Temporal variation in discriminating Acacia species using optical and radar data.

作者信息

Matsokane King, Tesfamichael Solomon G

机构信息

Department of Geography, Environmental Management and Energy Studies, University of Johannesburg, Johannesburg, South Africa.

出版信息

Sci Rep. 2025 Jun 6;15(1):19991. doi: 10.1038/s41598-025-05099-6.

Abstract

This study investigated the efficacy of Sentinel-1 radar and Sentinel-2 optical data to classify Acacia cyclops and A. mearnsii species for each month of a year using the Extreme Gradient Boosting classifier. Sentinel-2 bands and their derivative indices yielded modest overall accuracies (69-77%) in detecting Acacia species across months. Comparable accuracies were obtained (75-79%) by adding Sentinel-1 radar data. The producer's accuracies varied with month for both Acacia species (60-65%) when using Sentinel-2 products. Adding radar data improved these accuracies for nearly all months by 4-32%. In all cases, better accuracies were obtained in summer and autumn months.
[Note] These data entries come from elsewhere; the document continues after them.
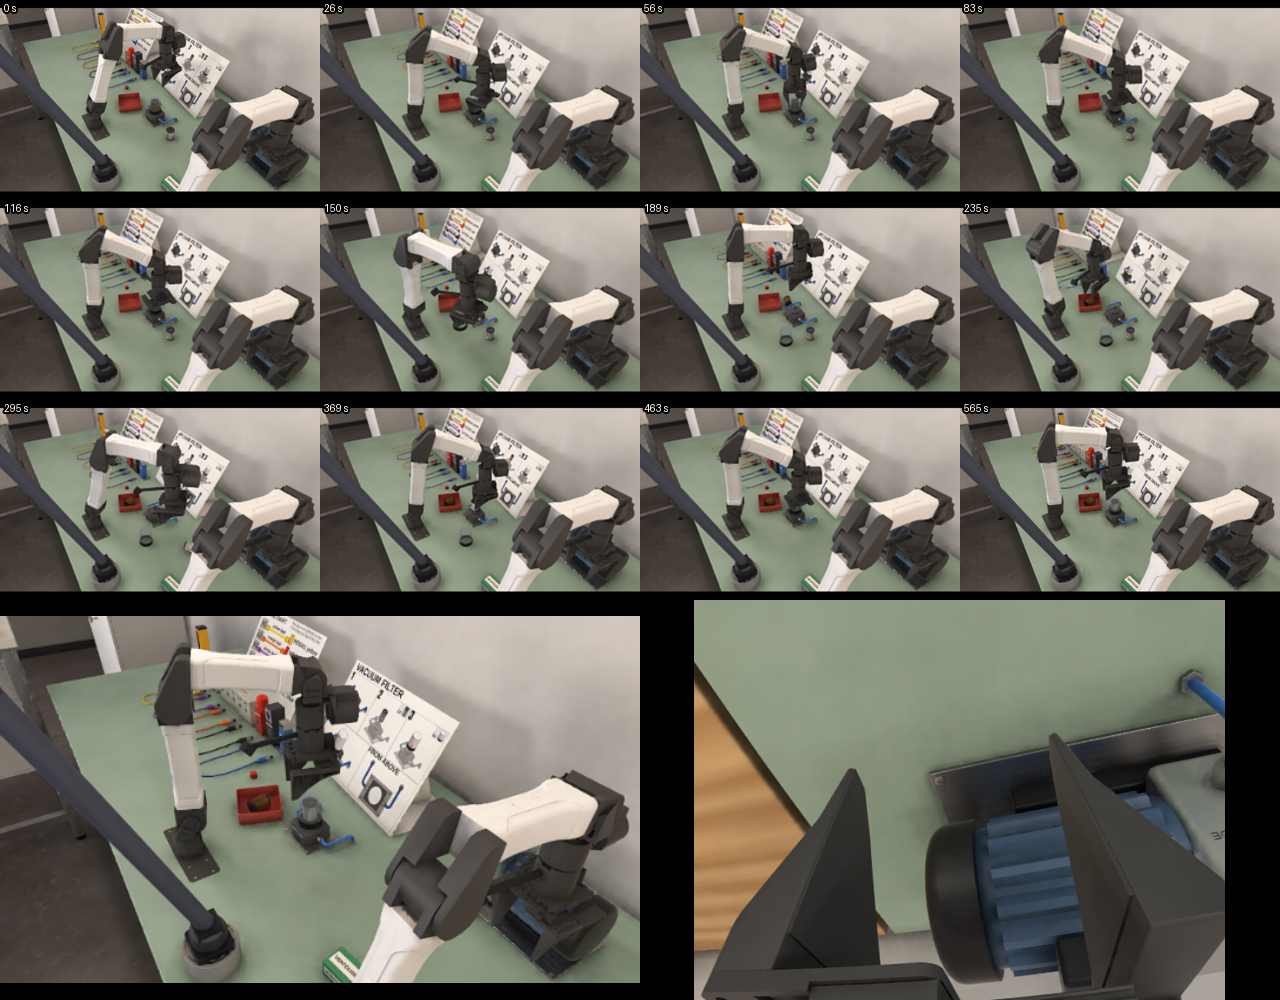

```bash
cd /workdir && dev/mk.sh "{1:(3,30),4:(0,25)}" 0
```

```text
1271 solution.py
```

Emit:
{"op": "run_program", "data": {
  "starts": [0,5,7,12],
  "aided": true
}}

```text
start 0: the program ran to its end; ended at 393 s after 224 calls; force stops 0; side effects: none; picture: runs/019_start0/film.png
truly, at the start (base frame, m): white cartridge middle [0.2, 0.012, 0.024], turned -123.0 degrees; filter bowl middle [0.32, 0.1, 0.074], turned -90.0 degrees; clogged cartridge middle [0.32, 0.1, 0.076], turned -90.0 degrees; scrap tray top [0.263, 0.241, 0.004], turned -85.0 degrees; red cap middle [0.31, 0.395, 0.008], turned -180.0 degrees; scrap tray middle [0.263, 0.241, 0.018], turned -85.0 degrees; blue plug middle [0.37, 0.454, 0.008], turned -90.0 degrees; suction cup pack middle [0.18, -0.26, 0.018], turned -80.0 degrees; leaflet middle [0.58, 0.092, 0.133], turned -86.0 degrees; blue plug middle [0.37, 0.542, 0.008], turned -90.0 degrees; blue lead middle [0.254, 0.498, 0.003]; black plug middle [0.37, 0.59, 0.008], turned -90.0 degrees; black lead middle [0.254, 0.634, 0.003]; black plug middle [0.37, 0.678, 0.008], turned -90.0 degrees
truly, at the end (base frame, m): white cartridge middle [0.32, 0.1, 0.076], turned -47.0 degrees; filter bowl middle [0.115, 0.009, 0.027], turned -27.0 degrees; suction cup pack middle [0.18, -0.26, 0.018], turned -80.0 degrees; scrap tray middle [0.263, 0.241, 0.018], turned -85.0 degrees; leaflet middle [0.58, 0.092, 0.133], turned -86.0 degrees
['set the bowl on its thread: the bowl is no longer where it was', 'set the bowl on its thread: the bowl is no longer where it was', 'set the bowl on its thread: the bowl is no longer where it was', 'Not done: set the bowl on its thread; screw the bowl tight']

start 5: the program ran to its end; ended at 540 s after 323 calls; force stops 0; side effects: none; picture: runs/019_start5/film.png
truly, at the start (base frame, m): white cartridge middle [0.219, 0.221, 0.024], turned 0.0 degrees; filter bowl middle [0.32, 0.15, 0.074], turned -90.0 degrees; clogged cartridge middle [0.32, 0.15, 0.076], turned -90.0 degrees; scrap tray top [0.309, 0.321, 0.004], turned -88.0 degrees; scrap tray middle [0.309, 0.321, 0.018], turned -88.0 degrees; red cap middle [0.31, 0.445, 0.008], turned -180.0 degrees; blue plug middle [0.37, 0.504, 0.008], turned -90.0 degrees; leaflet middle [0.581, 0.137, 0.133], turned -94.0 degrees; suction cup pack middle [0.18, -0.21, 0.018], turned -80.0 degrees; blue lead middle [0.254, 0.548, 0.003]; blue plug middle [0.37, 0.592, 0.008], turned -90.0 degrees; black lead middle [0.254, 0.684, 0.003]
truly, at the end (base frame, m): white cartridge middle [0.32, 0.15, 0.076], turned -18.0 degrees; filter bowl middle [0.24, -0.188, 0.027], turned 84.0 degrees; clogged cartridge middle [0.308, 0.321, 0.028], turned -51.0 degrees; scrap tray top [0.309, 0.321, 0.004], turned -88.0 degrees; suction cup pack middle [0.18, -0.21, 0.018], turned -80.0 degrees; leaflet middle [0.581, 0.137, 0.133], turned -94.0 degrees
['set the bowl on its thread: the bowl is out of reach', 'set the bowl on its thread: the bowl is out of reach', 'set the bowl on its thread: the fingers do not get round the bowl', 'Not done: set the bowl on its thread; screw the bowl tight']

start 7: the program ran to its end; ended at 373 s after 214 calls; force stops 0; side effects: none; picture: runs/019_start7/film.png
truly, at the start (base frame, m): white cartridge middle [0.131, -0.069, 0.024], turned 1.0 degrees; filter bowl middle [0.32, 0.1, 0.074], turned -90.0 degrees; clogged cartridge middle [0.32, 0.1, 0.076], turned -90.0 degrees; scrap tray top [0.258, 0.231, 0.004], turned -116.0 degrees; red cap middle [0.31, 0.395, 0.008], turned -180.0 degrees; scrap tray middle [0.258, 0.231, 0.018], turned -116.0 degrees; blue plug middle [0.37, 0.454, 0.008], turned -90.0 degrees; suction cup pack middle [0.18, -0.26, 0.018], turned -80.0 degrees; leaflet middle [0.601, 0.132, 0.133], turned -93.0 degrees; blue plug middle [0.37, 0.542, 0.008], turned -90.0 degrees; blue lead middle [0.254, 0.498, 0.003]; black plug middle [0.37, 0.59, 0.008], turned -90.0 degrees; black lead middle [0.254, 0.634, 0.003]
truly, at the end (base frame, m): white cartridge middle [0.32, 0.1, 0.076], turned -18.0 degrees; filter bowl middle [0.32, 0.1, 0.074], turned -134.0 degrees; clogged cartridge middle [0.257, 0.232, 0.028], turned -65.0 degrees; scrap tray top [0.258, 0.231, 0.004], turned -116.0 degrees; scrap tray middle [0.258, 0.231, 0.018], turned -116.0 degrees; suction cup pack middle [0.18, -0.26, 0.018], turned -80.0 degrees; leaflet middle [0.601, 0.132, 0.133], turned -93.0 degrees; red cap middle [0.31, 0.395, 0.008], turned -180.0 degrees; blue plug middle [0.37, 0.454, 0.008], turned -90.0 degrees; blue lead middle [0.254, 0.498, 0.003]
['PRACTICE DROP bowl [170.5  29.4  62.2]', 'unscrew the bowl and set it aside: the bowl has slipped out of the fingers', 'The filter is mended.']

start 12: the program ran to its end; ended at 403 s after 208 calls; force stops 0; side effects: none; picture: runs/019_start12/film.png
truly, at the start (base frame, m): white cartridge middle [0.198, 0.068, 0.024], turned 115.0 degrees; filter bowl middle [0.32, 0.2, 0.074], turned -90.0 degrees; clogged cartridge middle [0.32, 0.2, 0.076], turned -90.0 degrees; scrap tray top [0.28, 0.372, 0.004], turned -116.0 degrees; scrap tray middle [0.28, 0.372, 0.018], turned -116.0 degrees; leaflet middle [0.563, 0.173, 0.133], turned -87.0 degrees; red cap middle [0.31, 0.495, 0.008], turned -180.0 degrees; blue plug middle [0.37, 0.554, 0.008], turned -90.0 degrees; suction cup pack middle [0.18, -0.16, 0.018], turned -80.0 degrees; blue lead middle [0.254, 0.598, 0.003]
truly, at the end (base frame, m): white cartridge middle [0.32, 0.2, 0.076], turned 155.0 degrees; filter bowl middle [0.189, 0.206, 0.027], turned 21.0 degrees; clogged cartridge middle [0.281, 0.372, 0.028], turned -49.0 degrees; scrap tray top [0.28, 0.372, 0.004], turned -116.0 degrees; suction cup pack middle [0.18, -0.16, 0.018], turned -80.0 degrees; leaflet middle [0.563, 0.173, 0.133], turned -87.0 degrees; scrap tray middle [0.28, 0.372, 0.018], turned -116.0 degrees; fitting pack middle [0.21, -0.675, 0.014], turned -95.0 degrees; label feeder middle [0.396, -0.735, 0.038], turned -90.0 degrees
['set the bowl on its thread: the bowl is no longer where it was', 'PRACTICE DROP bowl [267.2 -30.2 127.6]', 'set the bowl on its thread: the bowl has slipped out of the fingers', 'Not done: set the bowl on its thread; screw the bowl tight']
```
Variable importance comparison revealed that the Sentinel-2 visible bands, RedEdge bands and their derivative indices to be the highest contributors in the identification of the Acacia species. Although the radar data showed more importance in distinguishing Acacia from the other land cover groups than from each other, they did not improve the classification accuracies significantly. The inability of radar to differentiate the Acacia species was attributed to the lack of distinctive structural variation between the two species. The findings of this study show the importance of data acquisition time in the classification effort while more research is needed to exploit radar data.

摘要

本研究利用极端梯度提升分类器,调查了哨兵-1雷达数据和哨兵-2光学数据在一年中每个月对独眼相思树和黑荆树进行分类的效果。哨兵-2波段及其衍生指数在逐月检测相思树种方面总体准确率适中(69%-77%)。通过添加哨兵-1雷达数据,可获得相当的准确率(75%-79%)。使用哨兵-2产品时,两种相思树种的生产者准确率随月份变化(60%-65%)。添加雷达数据后,几乎所有月份的这些准确率提高了4%-32%。在所有情况下,夏秋季的准确率更高。变量重要性比较表明,哨兵-2可见光波段、红边波段及其衍生指数在相思树种识别中贡献最大。尽管雷达数据在区分相思树与其他土地覆盖类型方面比区分相思树不同种类更重要,但它们并未显著提高分类准确率。雷达无法区分相思树种的原因是这两个物种之间缺乏明显的结构差异。本研究结果表明了数据采集时间在分类工作中的重要性,同时还需要更多研究来利用雷达数据。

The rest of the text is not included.